JOHN Lewis Partnership’s June predictions of low-to-zero profits for the first half of 2018 have proven precise, rather than pessimistic: a plunge of 99 percent over the corresponding period for the previous year.
The group’s six-month profit (including Waitrose outlets, which are owned by the John Lewis Partnership), was just £1.2m. In the first six months of 2017, that figure was £26.6m.
The most recent result, to July 28, comes on the back of a healthy sounding £5.5bn in sales.
The dire final outcome has been attributed to the group outlets matching discounted sales days held by its high street competitors. John Lewis pledges to match competitors’ prices, whose bold discounting in frequent “extravaganza days” has dragged John Lewis margins lower still.
The pound has also slumped since the Brexit vote, pushing up import costs for British retailers.
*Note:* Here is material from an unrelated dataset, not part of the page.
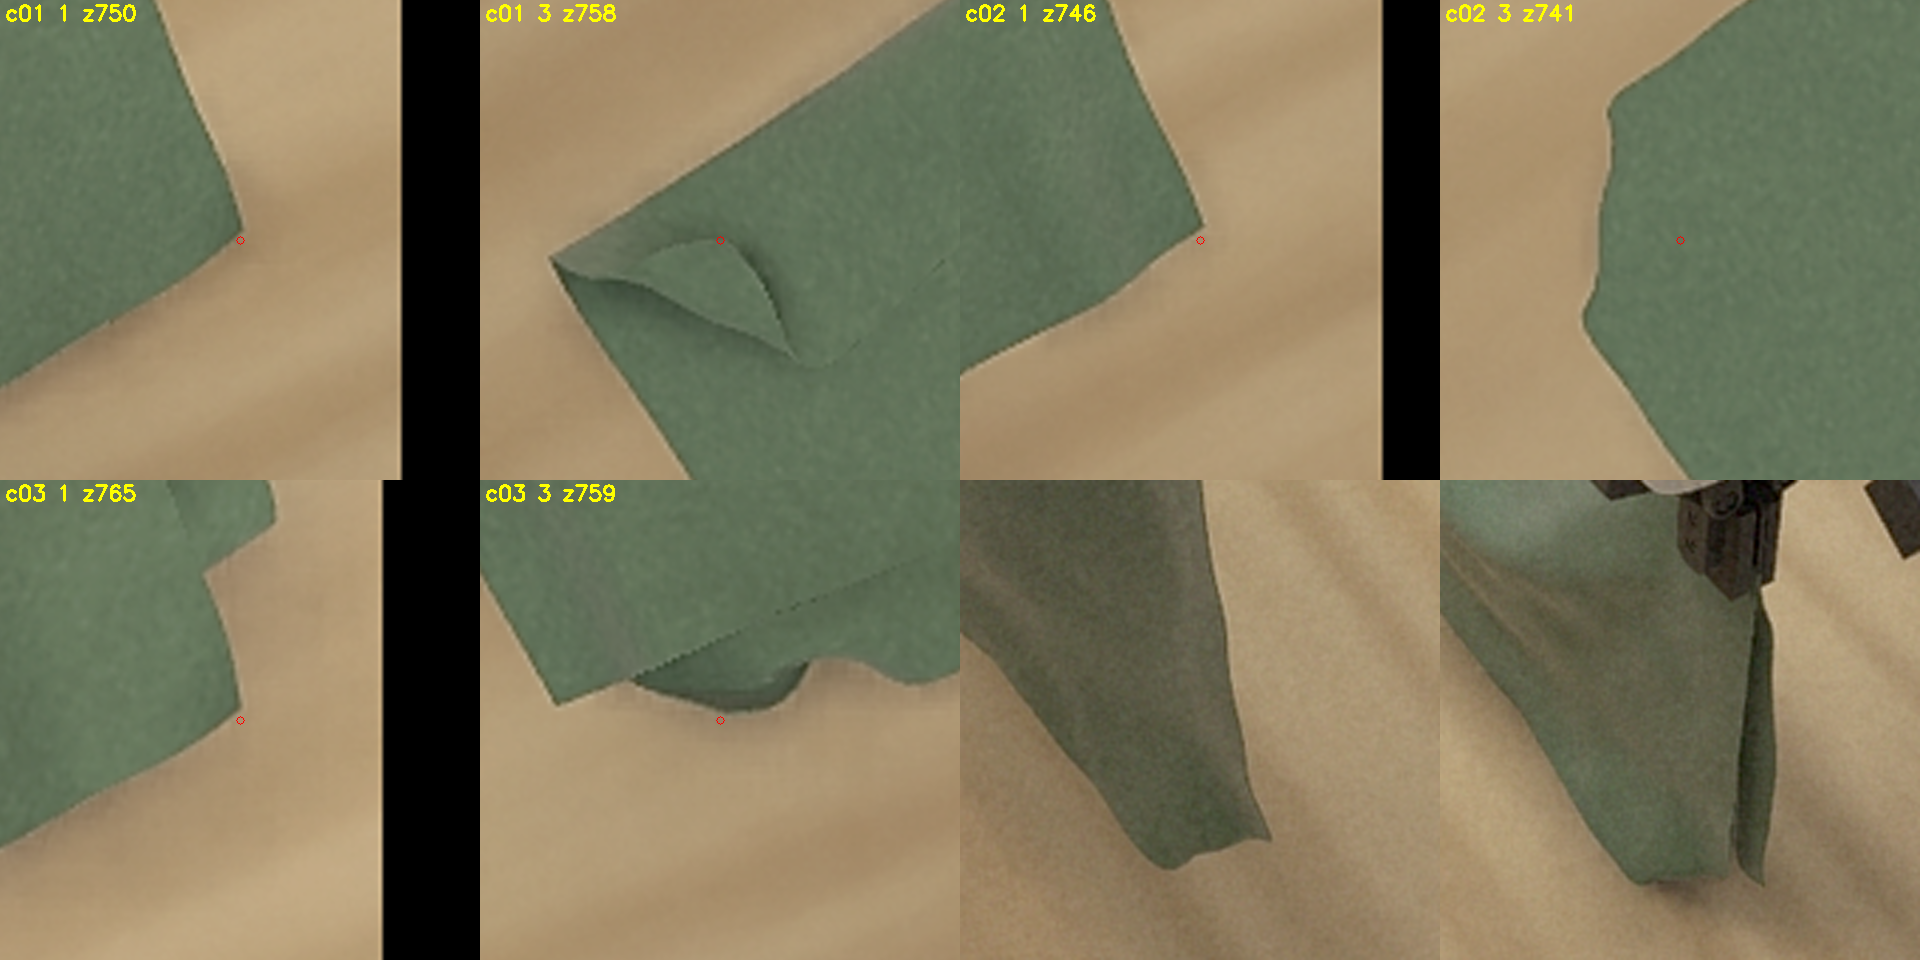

The June warning of a drop in six-monthly profits was blamed by John Lewis chairman Sir Charlie Mayfield on market uncertainty caused by the UK’s vote to leave the EU.
Full-year profits for the John Lewis Partnership could fall lower still, the group warns.
As of this month, the company’s rebranding of its stores – under the titles John Lewis & Partners and Waitrose & Partners – comes into force. (The group’s 85,000 staff members are the “partners” referred to in the titles; they are given an annual bonus based on group profits.)
Five British Waitrose outlets – four convenience shops and a supermarket – were earmarked for closure in the wake of the initial profit warnings, as reported in BV. Two Little Waitrose stores in Manchester, one in Birmingham and one in London, are due for closure, along with a Camden supermarket.
There has been no announcement of further closures, nor how many jobs may be affected. The group has said it will continue to invest in product development.
The company has been realistic in facing-up to the dismal situation. It said in an announcement that it expects full-year profits “to be substantially lower than last year”.